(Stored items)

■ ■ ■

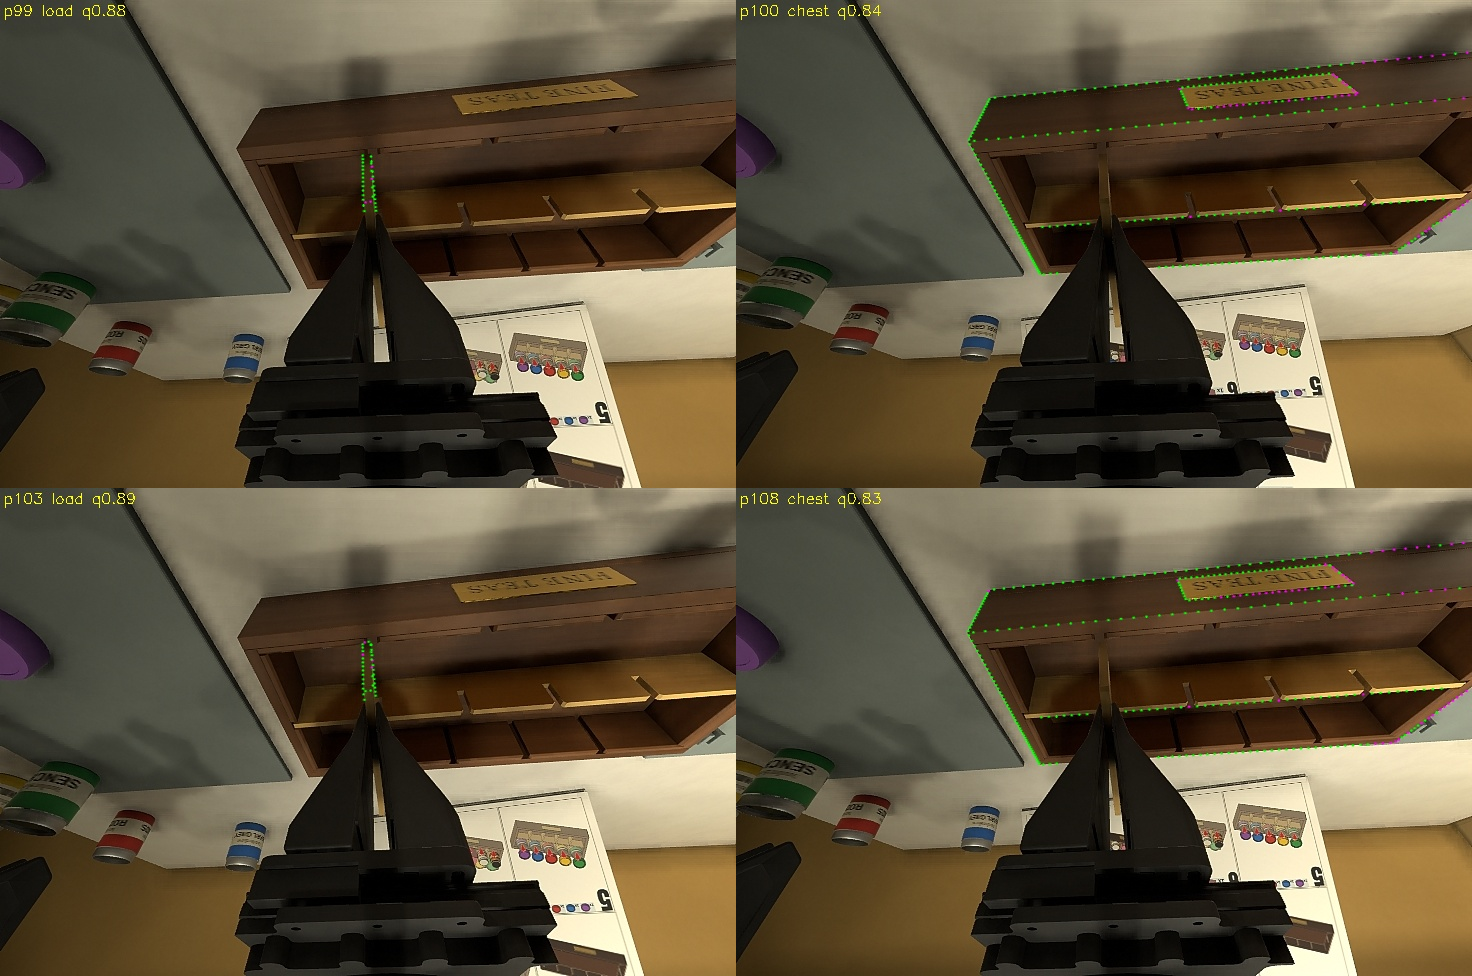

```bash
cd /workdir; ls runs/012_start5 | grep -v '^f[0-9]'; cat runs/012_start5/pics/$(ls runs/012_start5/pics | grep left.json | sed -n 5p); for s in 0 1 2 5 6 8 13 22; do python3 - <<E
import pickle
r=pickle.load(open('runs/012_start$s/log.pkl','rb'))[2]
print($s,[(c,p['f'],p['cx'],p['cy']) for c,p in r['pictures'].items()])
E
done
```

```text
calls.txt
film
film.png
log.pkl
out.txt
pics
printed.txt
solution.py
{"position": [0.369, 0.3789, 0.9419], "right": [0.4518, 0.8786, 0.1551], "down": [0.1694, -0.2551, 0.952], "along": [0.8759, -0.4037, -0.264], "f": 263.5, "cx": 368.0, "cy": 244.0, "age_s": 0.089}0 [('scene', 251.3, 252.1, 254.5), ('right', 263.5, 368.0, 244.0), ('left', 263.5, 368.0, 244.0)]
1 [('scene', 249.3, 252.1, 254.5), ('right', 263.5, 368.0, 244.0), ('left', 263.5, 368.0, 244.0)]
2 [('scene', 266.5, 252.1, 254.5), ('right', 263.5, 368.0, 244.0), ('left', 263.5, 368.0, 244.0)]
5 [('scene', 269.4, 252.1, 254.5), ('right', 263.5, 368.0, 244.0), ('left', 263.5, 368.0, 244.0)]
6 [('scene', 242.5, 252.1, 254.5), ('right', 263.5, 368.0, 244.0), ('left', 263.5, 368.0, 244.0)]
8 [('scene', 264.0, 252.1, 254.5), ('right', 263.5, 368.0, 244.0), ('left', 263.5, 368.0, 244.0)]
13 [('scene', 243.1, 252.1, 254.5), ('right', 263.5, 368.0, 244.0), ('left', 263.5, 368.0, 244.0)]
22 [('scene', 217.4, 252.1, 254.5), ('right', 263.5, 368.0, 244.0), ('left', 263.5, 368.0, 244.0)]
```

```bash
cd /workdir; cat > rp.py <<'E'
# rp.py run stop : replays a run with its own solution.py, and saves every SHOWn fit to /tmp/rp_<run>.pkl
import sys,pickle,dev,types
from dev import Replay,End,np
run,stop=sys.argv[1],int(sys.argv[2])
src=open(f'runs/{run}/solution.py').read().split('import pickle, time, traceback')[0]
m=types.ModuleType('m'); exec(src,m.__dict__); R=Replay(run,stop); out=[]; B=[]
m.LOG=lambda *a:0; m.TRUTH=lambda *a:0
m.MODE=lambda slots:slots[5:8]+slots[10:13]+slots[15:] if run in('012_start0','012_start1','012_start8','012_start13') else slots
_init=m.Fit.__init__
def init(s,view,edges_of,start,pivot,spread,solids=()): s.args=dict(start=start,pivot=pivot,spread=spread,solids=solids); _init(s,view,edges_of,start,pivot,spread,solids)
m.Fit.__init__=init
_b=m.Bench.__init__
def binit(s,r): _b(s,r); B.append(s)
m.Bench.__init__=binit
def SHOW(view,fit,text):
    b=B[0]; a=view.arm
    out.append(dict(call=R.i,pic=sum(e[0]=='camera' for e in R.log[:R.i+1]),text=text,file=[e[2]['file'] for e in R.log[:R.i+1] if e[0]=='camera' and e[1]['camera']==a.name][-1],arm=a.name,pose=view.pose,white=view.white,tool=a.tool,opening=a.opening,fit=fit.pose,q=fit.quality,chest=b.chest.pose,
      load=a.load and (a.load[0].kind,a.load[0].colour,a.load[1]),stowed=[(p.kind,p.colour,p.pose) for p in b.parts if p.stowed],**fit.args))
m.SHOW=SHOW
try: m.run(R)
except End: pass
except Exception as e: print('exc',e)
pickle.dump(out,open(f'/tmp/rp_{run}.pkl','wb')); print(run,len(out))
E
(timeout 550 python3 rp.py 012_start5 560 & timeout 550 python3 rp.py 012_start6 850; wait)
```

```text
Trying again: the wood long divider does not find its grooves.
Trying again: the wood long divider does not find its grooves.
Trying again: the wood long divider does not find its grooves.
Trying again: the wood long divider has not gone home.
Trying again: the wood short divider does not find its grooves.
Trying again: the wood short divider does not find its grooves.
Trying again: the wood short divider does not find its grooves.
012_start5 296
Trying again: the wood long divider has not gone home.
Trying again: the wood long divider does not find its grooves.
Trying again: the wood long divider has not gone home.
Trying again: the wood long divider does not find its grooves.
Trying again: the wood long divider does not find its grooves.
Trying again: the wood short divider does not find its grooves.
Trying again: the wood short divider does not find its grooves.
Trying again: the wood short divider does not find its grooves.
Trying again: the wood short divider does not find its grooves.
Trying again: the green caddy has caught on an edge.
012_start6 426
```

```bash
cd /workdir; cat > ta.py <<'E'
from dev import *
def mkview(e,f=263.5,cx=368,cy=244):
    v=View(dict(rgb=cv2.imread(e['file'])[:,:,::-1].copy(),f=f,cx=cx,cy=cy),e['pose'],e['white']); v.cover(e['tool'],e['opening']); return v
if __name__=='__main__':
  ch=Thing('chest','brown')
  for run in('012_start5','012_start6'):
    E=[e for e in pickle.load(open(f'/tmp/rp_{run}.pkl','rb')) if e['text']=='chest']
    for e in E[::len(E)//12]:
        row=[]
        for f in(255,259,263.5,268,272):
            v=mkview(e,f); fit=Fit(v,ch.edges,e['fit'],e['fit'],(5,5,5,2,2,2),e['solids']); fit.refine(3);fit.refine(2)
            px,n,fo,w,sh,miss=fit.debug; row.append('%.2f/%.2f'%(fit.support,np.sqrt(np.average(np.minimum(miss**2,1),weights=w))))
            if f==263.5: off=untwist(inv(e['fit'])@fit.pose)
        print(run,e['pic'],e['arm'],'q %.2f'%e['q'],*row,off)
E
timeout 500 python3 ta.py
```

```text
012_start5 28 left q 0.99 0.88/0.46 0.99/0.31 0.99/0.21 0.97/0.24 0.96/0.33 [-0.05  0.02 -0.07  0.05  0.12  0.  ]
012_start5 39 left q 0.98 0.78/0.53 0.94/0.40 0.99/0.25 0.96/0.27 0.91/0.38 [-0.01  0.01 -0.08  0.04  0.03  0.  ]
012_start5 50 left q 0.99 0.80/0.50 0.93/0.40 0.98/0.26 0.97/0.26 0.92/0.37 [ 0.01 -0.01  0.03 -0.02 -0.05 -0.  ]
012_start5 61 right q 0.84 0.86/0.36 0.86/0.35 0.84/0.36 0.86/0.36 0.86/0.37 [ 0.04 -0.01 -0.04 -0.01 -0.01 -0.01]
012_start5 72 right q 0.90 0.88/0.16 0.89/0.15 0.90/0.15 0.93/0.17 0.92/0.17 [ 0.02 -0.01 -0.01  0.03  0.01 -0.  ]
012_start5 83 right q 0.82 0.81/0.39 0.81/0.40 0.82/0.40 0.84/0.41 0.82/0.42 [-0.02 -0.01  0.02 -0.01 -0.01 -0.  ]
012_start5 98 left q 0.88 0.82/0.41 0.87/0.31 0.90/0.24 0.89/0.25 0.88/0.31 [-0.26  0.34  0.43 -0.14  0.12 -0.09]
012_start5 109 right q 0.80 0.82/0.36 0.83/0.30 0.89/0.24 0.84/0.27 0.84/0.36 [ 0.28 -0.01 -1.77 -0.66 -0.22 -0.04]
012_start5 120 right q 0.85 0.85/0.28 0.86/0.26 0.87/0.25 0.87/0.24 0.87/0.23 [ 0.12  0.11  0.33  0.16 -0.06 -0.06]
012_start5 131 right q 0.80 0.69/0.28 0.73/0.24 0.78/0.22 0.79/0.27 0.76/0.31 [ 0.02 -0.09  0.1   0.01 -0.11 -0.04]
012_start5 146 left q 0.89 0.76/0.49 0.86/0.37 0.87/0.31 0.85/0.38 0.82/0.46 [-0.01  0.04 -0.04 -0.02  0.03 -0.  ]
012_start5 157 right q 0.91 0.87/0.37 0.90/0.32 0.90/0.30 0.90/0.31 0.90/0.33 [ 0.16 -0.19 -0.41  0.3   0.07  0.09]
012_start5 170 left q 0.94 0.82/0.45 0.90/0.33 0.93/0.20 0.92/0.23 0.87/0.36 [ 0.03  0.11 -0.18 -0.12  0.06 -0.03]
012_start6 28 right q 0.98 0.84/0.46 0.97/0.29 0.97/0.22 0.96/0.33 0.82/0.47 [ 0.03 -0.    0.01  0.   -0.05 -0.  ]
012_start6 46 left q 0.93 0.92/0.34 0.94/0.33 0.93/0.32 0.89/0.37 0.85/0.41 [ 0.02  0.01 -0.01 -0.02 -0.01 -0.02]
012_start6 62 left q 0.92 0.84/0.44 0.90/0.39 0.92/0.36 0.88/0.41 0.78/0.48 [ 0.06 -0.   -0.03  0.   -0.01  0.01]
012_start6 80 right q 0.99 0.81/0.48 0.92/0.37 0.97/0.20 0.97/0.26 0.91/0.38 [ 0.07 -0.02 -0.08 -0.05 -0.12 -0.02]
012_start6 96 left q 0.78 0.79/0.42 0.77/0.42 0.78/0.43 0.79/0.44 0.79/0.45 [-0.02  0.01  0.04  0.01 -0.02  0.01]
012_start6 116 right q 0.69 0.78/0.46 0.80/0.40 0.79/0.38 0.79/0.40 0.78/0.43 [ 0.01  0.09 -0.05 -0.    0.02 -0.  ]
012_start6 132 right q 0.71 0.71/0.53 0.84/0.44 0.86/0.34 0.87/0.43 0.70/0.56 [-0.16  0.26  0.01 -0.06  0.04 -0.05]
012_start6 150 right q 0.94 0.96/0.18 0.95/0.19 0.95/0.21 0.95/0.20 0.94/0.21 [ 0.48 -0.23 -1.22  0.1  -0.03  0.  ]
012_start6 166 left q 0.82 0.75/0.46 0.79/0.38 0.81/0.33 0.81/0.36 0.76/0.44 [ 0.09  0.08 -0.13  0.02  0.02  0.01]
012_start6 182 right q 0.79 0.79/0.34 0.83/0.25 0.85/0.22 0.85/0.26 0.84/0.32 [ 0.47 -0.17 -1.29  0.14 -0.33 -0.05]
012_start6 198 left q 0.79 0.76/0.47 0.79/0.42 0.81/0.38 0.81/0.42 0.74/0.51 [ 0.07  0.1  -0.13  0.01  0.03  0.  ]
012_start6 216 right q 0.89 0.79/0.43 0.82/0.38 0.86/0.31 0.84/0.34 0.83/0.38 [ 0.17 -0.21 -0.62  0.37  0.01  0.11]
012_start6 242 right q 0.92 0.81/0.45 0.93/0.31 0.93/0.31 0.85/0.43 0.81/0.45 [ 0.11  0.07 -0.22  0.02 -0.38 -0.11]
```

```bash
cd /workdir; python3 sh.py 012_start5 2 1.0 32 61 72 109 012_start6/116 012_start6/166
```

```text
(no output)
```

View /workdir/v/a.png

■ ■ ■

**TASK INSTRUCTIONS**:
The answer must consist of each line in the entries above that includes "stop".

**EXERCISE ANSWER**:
# rp.py run stop : replays a run with its own solution.py, and saves every SHOWn fit to /tmp/rp_<run>.pkl
run,stop=sys.argv[1],int(sys.argv[2])
m=types.ModuleType('m'); exec(src,m.__dict__); R=Replay(run,stop); out=[]; B=[]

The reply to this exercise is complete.